敦煌艺术的冲击力,首先来自那些在大漠荒原上纵骑狂奔的西北人不竭的激情。这激情在洞窟内就化为炽烈的色彩和飞动的线条,以及四壁和穹顶充满动感的形象。敦煌壁画比起山西永乐宫、河北毗卢寺、北京法海寺、蓟县独乐寺那些中原壁画,后者和谐雅丽,雍容沉静;而前者浓烈夺目,跃动飞腾,神佛也都富于表情,个个神采飞扬,不像中原壁画中的那些面孔,大多含蓄与矜持。至于在敦煌的壁画上处处可见的飞天,则离不开西北人对他们头顶上那个无限高远的天空的想象。那里的天宇,比起中原内地,辽阔又空旷,浩无际涯,匪夷所思;在这中间,再加上他们自由个性的舒展,佛教中的乾闼婆和紧那罗,便被他们发挥得美妙神奇,变化万端。他们还把这神佛飞翔的天空搬到洞窟里来,铺满窟顶;世界任何石窟的穹顶也没有敦煌这样灿烂华美,充满了想象。西北人如此痴迷于这窟顶的创造,是否来自他们所居住的帐篷里的精神活动?反正那些源自印度犍陀罗窟顶的藻井,早已成了西北民族各自心灵的图案了。

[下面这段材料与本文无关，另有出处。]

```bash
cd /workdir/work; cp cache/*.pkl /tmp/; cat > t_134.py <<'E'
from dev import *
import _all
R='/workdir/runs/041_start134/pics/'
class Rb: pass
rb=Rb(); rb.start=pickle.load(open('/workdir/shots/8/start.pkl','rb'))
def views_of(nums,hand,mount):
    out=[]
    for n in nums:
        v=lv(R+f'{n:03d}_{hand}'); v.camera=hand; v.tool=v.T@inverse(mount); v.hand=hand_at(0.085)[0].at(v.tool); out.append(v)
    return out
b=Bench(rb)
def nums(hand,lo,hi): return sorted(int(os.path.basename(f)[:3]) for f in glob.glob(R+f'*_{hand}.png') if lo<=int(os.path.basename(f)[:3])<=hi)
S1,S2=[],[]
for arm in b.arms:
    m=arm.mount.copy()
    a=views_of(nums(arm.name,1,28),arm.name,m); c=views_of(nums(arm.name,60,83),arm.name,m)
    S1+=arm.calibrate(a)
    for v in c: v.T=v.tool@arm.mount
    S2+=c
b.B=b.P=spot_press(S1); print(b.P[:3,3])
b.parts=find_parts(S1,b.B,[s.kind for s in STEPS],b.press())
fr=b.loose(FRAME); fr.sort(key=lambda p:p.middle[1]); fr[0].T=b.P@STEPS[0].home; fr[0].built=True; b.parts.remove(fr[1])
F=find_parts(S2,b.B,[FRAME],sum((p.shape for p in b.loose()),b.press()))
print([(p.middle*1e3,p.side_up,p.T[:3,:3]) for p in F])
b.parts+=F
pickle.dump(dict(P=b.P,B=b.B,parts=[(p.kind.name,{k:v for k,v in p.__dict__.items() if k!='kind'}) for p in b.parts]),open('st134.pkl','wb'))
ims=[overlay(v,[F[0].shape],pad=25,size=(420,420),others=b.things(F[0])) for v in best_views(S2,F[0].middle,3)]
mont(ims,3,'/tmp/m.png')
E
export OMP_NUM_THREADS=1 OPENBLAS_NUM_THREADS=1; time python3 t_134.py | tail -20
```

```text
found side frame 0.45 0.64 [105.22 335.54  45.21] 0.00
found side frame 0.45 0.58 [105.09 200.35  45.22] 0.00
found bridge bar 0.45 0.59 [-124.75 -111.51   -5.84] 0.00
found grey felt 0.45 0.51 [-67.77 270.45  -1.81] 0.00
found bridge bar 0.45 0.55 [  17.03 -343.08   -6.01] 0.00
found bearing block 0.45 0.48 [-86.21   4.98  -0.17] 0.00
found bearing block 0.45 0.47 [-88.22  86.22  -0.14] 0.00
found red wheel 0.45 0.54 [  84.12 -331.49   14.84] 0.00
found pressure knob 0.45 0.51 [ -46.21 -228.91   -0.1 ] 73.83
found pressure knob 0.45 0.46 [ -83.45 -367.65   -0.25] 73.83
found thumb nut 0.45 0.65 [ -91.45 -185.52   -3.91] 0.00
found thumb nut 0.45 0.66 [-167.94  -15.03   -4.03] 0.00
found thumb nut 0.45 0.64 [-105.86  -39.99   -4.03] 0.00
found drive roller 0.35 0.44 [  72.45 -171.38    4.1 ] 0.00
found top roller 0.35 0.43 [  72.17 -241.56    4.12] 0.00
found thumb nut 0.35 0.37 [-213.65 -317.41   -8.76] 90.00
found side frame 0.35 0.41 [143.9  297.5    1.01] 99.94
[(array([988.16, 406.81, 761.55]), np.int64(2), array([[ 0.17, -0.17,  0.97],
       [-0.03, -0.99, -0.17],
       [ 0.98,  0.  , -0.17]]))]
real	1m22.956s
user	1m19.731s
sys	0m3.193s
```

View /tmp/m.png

习惯于迁徙的西北民族,眼里和心中的天下都是恢宏又浩大。为此,在华夏的绘画史上,他们比中原画家更早地善于构造盛大的场面。兴起于隋代和初唐的《阿弥陀净土变》《观无量寿经变》和《西方净土变》,展现的都是佛陀世界博大又灿烂的全貌。我们暂且不去为画工们的构图与绘画的杰出能力而惊叹。在此,我们应该看到的是,这种对理想天国热烈和动情的描绘,恰恰表现了在艰辛又寂寥的环境中生存着的西北民族的精神之丰富和瑰丽。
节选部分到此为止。